Second Man Indicted in Las Vegas 'Road Rage' Shooting

Derrick Andrews is facing charges including murder with use of a deadly weapon.

— -- A second man has been indicted for murder and other charges over a shooting in Las Vegas last month that left a mother of four dead.

Derrick Andrews is being charged with conspiracy to commit murder, murder with use of a deadly weapon, attempted murder with a deadly weapon and discharge of a firearm from or within a structure or vehicle, according to an indictment handed down today.

Andrews is being housed at the Clark County Detention Center, police said. There was no answer at a phone number associated with a Derrick Andrews in Las Vegas.

At the time of Nowsch's arrest, police said they were looking for a second suspect, possibly the driver of a car from which Nowsch allegedly fired shots. In a news release this evening, police said Andrews was the "outstanding driver."

However, the superseding indictment itself alleges Nowsch and Andrews were together when the killing was planned and carried out, making them both complicit. It doesn't specify who allegedly drove the car or fired the shots that killed 44-year-old Tammy Meyers on Feb. 12.

Prosecutors may seek the death penalty in the case, the AP reported.

Meyers was shot in her driveway after she went looking for the other car involved in a "road rage" incident that occurred after she gave her daughter a late-night driving lesson, according to police. During that confrontation, a man got out of the driver's seat of the other car and said, "I'm gonna come back for you and your daughter," Meyers' teenage daughter told police, according to a police warrant.

After Meyers and her daughter arrived home, Meyers' son, Brandon, 22, told his mother to come into their house and call the police, but Meyers insisted on looking for the other car, according to a police timeline of events.

The mother and son searched the neighborhood, police have said, and someone apparently followed them home and shot at the Meyers car at two locations, including Meyers' driveway.

Nowsch's lawyer, Conrad Claus, told ABC News in an exclusive interview in February that his client may have been the target, not Meyers, and that no road rage occurred.

"The facts seem to point to self-defense in this situation," Claus said. "It seems to explain the facts we have in front of us more sensibly than any other explanation."

Calls to Claus' office phone number were not answered today.
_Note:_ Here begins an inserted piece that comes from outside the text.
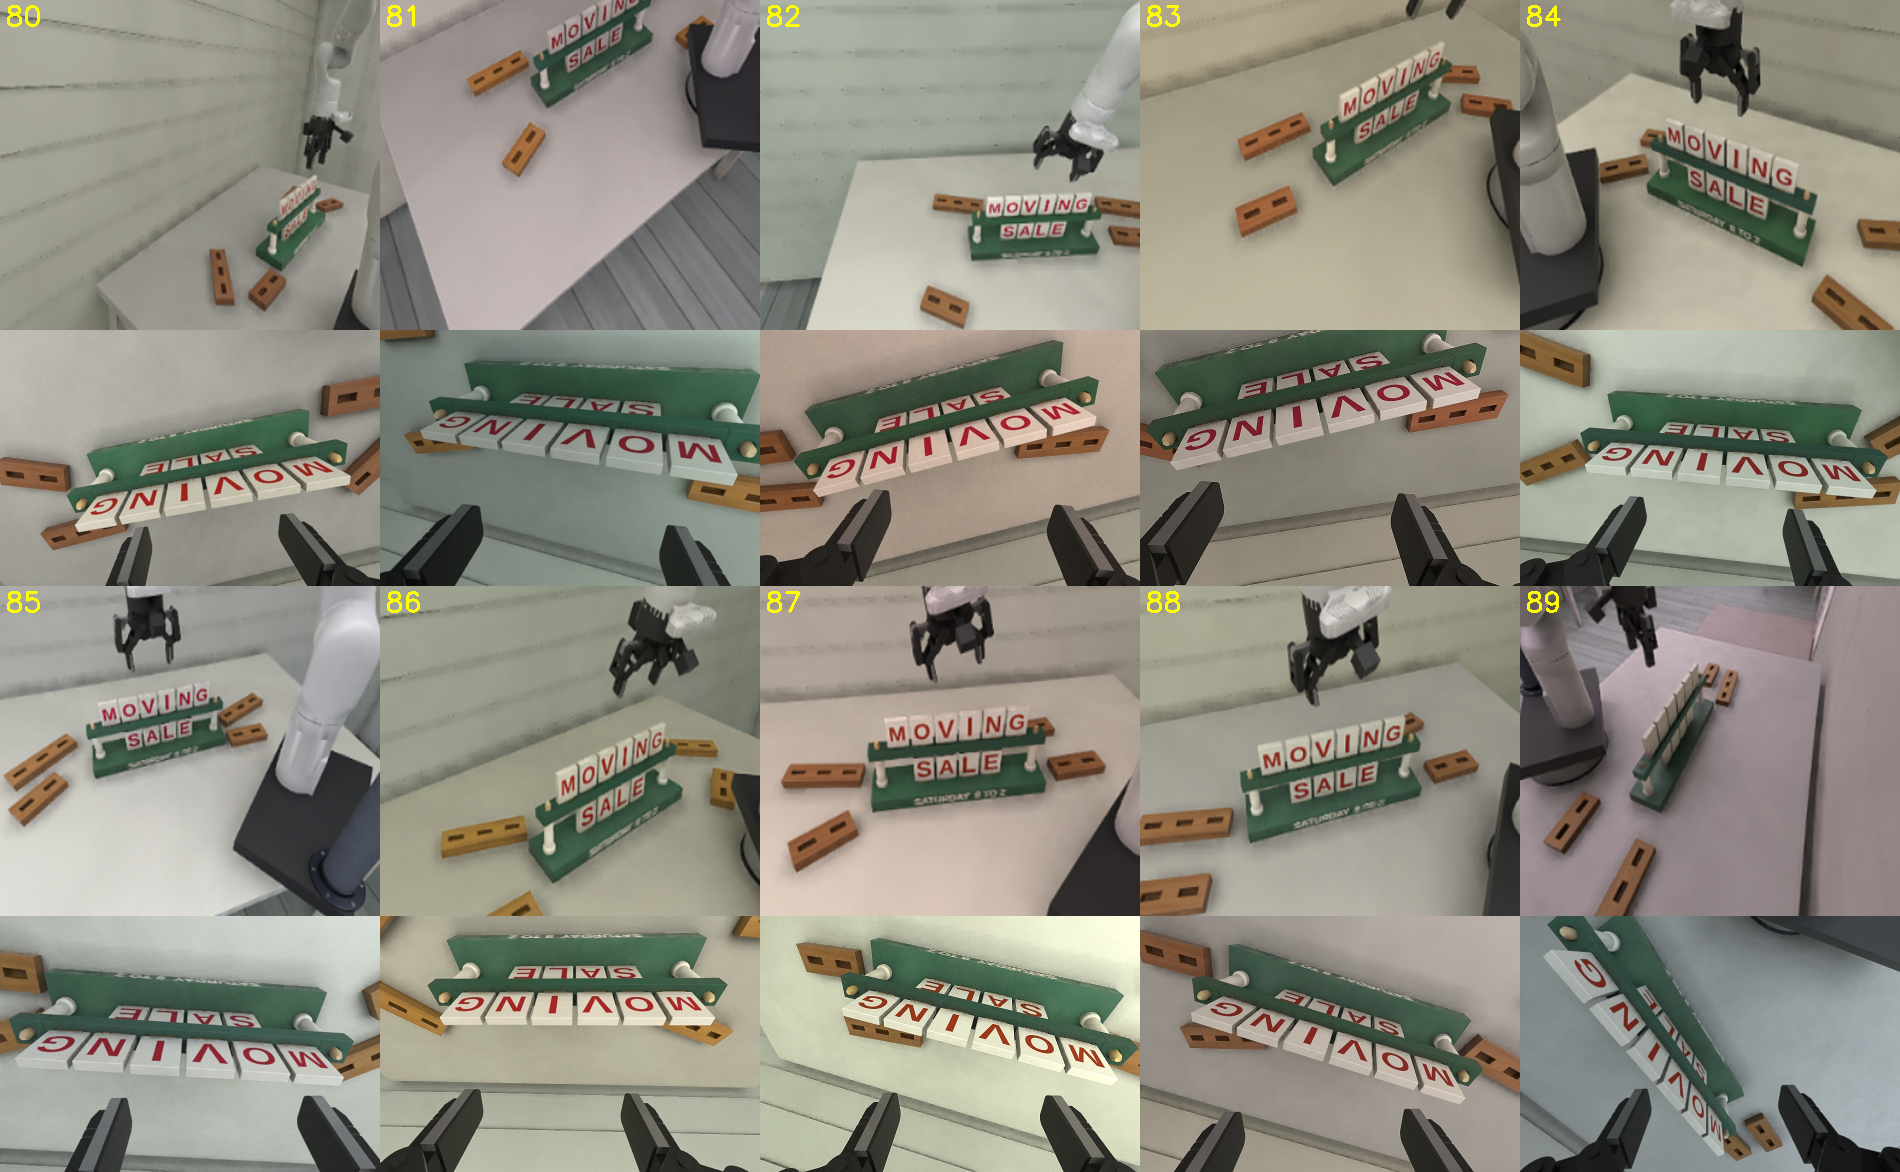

Samuel Schwartz, attorney for the Meyers family, said this in a statement:

"It looks as if the Las Vegas Metropolitan Police Department has the driver. It is important to remember that there has been a good deal of speculation and publication of pure rumors about what motivated this killing. According to grand jury transcripts, Erich Nowsch admitted to a friend that he thought he was shooting a gang member. He told his friend he thought he had hit one of the people who were “after him.” Instead, he had killed a mother of four children, a wife, and her name has been tarnished by this kind of irresponsible speculation. Tammy Meyers and the Meyers family are the victims here."